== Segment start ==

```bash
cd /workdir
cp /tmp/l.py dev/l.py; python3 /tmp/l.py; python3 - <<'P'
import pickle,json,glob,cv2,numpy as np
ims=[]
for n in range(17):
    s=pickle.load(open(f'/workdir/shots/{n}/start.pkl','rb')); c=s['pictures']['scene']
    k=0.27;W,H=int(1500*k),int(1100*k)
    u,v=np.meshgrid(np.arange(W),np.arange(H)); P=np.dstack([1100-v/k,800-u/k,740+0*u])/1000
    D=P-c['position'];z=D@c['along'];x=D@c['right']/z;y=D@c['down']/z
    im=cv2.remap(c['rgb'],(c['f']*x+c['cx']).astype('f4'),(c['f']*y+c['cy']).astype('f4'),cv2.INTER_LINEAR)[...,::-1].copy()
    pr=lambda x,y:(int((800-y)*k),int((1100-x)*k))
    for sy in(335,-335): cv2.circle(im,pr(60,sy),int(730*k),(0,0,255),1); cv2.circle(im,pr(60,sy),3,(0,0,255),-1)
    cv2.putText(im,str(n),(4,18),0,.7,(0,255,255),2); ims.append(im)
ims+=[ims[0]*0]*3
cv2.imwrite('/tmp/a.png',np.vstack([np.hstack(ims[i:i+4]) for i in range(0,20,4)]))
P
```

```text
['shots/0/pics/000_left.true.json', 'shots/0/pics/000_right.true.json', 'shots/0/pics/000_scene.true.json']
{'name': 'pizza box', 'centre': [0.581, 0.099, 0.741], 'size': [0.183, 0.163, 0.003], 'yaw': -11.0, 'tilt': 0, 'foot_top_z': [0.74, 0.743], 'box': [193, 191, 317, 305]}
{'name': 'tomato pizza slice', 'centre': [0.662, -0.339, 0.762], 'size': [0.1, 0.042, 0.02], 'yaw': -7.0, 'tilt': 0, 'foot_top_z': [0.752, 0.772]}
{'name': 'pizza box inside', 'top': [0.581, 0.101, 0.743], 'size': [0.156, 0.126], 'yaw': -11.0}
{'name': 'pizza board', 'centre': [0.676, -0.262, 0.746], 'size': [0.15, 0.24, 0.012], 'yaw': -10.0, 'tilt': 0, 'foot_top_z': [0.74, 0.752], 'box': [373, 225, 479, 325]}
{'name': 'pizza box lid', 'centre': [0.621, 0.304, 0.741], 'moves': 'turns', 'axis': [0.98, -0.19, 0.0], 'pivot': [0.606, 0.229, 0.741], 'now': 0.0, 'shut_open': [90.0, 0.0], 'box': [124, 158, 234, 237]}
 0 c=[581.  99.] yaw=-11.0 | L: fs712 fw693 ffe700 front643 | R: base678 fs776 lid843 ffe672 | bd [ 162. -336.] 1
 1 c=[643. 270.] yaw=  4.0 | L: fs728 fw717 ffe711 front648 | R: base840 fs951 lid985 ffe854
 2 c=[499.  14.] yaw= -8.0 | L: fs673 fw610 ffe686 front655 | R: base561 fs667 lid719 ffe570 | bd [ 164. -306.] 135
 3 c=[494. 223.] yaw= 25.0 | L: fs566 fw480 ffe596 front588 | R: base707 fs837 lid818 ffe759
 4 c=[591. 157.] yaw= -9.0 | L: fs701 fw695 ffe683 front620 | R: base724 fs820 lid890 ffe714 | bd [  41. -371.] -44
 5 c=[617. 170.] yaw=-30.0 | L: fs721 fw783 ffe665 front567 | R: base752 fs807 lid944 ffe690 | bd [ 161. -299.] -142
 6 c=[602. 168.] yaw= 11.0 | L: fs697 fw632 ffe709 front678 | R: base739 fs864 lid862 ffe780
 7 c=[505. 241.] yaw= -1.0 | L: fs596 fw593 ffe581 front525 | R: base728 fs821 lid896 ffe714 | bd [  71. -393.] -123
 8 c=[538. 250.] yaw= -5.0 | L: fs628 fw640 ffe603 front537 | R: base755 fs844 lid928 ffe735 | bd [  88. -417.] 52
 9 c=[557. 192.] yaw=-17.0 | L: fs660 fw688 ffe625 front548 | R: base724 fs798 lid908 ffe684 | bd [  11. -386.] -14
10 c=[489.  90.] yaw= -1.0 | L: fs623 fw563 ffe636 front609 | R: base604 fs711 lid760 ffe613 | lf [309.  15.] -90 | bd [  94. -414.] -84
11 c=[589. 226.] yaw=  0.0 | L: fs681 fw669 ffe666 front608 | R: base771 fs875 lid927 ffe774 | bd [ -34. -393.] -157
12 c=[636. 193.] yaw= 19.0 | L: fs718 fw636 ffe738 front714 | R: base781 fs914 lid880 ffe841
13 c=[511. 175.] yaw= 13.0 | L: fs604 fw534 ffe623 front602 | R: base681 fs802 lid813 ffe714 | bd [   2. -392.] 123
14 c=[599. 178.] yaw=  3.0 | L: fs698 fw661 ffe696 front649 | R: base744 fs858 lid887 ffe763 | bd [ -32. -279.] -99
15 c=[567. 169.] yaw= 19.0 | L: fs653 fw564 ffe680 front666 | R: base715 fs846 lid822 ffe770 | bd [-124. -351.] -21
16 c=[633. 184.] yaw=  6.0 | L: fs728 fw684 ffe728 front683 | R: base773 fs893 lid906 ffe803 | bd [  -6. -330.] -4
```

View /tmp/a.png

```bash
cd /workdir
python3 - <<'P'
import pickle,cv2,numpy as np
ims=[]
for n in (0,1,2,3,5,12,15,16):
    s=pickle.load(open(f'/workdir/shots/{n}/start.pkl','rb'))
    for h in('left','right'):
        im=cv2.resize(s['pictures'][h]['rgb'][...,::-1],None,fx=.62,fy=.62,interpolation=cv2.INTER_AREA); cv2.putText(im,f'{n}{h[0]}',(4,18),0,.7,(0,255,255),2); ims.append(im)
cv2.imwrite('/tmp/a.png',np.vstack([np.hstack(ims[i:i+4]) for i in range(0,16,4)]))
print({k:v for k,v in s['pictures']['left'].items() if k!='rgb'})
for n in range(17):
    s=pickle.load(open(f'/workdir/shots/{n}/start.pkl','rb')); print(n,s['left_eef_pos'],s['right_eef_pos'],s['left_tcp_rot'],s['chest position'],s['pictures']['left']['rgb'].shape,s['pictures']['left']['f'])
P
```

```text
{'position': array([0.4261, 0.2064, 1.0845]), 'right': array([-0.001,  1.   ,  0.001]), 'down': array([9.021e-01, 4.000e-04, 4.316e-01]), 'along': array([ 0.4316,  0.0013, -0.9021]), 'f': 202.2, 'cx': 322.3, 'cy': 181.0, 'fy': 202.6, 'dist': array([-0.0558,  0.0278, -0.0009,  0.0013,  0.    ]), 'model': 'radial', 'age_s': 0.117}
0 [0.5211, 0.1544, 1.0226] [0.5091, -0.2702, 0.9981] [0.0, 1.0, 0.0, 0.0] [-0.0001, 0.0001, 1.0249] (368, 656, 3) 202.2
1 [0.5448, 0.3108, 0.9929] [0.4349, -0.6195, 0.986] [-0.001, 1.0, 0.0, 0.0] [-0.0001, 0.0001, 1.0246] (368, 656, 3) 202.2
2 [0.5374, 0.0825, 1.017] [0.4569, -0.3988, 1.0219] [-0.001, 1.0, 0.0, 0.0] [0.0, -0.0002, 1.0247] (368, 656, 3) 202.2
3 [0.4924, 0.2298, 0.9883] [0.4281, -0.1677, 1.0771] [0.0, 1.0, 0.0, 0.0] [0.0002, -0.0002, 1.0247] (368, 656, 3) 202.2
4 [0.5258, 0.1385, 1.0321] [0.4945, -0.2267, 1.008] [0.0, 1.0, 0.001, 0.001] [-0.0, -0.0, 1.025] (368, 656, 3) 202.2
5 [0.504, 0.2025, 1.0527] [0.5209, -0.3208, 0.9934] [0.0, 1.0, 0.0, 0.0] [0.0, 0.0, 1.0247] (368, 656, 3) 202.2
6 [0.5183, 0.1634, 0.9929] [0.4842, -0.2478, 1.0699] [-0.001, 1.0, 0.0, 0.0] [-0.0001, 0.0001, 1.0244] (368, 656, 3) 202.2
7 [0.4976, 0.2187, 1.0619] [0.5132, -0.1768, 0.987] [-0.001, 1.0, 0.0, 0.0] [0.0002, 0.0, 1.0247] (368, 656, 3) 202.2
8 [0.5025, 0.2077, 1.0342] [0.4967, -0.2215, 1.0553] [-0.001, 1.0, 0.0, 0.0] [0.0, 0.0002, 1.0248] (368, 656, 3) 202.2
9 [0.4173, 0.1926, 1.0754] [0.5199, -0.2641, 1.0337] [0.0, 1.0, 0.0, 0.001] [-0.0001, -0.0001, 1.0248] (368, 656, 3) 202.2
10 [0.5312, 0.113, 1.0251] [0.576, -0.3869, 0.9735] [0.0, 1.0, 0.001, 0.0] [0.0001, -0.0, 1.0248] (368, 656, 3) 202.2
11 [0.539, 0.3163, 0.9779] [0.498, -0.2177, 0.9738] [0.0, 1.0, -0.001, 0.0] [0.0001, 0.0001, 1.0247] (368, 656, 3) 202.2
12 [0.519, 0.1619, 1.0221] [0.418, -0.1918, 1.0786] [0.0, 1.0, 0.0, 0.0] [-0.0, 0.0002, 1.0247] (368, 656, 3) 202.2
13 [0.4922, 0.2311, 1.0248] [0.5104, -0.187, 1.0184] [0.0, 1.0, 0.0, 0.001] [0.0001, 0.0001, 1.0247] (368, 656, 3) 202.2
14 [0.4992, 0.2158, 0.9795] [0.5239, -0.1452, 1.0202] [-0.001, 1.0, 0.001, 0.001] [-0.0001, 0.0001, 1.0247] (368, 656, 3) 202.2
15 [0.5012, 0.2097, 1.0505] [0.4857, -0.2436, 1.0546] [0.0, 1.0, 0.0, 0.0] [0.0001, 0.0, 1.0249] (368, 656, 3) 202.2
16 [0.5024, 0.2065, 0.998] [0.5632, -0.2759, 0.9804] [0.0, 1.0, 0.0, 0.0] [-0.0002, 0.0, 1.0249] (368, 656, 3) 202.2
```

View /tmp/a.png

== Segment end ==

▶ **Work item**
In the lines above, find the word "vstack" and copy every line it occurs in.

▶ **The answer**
cv2.imwrite('/tmp/a.png',np.vstack([np.hstack(ims[i:i+4]) for i in range(0,20,4)]))
cv2.imwrite('/tmp/a.png',np.vstack([np.hstack(ims[i:i+4]) for i in range(0,16,4)]))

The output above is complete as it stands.